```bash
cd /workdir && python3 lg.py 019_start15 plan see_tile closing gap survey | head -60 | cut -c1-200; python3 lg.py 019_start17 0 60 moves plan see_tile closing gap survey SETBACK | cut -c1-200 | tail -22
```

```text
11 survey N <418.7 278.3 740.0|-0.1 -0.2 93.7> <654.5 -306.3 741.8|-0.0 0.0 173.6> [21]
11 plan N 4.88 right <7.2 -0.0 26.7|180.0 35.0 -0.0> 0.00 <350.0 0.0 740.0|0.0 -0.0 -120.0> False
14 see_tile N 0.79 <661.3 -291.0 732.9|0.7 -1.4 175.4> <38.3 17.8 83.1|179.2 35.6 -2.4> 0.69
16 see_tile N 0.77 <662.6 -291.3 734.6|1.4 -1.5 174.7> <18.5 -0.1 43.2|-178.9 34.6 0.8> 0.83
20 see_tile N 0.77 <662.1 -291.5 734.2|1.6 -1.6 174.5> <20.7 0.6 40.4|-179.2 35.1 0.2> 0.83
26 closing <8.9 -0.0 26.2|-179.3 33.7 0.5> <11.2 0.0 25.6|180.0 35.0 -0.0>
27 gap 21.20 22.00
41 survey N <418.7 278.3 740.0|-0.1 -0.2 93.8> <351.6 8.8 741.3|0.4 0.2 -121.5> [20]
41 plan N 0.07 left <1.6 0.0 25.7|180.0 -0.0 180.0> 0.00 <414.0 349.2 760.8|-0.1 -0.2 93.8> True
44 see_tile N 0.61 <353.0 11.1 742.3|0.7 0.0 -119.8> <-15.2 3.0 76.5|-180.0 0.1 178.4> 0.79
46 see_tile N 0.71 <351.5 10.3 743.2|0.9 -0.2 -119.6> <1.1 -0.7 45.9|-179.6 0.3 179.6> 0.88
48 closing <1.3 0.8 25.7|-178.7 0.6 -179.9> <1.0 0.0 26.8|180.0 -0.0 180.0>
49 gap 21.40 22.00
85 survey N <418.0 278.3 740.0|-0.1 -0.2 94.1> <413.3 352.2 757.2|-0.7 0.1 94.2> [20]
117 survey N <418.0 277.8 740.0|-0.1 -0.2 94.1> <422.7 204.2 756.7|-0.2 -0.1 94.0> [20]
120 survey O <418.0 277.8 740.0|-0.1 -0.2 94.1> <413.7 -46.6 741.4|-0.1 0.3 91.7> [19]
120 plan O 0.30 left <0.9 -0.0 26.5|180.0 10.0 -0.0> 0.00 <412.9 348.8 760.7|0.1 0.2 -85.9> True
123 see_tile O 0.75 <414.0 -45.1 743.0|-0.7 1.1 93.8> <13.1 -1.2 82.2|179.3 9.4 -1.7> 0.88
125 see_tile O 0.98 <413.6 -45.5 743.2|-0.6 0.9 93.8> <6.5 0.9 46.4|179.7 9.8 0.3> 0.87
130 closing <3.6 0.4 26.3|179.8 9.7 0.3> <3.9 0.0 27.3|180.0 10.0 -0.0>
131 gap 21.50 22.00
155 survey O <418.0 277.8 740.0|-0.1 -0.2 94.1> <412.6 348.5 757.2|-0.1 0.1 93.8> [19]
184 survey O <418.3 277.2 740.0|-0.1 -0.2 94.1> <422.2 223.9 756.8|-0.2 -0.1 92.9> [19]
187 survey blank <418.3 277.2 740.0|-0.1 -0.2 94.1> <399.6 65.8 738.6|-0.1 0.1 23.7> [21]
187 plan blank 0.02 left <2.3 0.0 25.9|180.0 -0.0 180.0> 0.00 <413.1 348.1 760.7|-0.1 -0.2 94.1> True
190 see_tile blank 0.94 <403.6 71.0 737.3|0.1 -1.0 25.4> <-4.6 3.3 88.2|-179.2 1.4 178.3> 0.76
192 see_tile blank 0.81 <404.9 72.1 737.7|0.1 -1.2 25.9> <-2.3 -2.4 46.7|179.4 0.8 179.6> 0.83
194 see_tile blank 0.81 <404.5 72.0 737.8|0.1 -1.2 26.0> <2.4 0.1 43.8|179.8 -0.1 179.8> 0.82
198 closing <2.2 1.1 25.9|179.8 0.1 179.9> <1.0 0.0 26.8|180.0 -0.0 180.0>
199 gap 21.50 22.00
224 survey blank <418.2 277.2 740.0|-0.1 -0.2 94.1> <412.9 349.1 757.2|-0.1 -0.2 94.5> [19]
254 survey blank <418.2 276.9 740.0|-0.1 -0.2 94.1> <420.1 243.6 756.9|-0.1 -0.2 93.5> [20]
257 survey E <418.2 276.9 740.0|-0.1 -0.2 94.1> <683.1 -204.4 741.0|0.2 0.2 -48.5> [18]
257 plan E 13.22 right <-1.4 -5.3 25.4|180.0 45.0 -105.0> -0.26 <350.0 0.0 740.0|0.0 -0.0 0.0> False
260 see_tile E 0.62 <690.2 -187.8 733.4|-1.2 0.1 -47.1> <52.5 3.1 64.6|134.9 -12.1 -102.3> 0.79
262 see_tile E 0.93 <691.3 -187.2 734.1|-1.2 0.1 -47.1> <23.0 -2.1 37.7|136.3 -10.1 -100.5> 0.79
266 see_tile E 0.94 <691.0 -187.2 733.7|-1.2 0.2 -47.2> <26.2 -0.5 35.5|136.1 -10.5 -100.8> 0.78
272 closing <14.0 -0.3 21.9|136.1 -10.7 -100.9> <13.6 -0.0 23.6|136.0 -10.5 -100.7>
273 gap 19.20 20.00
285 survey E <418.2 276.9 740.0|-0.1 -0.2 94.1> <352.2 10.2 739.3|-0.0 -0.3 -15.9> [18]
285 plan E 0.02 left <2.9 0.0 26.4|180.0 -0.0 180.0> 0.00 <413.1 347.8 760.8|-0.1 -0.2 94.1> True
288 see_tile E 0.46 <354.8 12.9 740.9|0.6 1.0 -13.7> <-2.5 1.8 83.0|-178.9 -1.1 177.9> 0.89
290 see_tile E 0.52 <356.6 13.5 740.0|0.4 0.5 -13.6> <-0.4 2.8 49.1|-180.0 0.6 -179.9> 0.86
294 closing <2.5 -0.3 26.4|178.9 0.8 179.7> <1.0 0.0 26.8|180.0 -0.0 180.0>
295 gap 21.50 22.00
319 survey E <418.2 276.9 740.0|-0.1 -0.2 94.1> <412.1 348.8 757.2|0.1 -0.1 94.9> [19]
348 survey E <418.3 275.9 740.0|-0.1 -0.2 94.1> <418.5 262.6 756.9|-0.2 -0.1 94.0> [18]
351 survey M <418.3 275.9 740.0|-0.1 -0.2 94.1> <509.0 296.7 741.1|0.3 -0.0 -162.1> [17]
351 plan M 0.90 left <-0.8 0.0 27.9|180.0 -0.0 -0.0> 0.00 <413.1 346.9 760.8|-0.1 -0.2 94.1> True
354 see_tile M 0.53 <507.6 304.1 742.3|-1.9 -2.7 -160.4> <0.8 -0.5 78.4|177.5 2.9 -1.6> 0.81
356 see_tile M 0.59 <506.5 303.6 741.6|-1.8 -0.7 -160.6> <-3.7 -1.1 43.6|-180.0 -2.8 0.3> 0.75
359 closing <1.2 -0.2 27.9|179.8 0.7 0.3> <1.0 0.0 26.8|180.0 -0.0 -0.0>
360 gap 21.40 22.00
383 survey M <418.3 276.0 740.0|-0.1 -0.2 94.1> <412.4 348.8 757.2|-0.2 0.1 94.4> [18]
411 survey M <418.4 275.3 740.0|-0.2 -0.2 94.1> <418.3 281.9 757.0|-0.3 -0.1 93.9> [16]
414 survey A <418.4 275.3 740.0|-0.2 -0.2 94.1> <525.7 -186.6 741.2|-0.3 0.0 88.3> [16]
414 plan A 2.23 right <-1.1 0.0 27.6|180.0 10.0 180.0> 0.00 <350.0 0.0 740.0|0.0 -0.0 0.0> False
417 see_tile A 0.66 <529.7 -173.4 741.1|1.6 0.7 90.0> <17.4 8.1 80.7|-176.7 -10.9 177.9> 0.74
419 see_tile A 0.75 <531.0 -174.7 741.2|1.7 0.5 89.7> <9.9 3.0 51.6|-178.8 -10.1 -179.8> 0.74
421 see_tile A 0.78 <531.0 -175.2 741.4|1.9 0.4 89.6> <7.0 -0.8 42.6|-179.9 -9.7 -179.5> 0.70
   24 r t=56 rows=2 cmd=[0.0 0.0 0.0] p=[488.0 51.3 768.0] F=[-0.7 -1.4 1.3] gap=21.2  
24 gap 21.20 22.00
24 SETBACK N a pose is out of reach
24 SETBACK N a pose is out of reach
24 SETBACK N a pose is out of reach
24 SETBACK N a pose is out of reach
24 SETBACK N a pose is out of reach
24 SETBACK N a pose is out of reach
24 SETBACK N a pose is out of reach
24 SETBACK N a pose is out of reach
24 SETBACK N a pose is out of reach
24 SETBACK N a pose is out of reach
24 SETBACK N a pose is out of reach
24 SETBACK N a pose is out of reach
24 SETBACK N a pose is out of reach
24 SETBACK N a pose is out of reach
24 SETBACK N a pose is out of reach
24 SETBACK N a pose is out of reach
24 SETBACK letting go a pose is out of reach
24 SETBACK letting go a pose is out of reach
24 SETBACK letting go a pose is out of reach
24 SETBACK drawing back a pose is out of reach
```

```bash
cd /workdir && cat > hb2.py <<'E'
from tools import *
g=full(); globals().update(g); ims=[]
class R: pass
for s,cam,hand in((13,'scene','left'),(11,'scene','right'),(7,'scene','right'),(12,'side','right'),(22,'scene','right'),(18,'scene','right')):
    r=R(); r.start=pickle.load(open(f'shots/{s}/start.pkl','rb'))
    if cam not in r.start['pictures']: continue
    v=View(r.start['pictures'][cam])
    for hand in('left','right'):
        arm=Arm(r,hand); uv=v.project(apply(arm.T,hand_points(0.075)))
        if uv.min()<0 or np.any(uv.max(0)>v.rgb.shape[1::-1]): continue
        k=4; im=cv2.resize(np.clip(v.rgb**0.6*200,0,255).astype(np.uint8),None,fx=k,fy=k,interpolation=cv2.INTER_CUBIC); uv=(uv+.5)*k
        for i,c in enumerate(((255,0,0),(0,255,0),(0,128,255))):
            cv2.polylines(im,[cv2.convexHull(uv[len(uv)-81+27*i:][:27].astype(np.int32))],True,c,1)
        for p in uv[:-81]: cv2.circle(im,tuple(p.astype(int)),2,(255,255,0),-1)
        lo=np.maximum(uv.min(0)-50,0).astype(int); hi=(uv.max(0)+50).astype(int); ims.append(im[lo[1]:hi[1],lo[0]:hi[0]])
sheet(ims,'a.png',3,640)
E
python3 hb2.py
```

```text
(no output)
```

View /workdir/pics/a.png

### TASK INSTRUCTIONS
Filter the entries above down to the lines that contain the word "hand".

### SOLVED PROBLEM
for s,cam,hand in((13,'scene','left'),(11,'scene','right'),(7,'scene','right'),(12,'side','right'),(22,'scene','right'),(18,'scene','right')):
    for hand in('left','right'):
        arm=Arm(r,hand); uv=v.project(apply(arm.T,hand_points(0.075)))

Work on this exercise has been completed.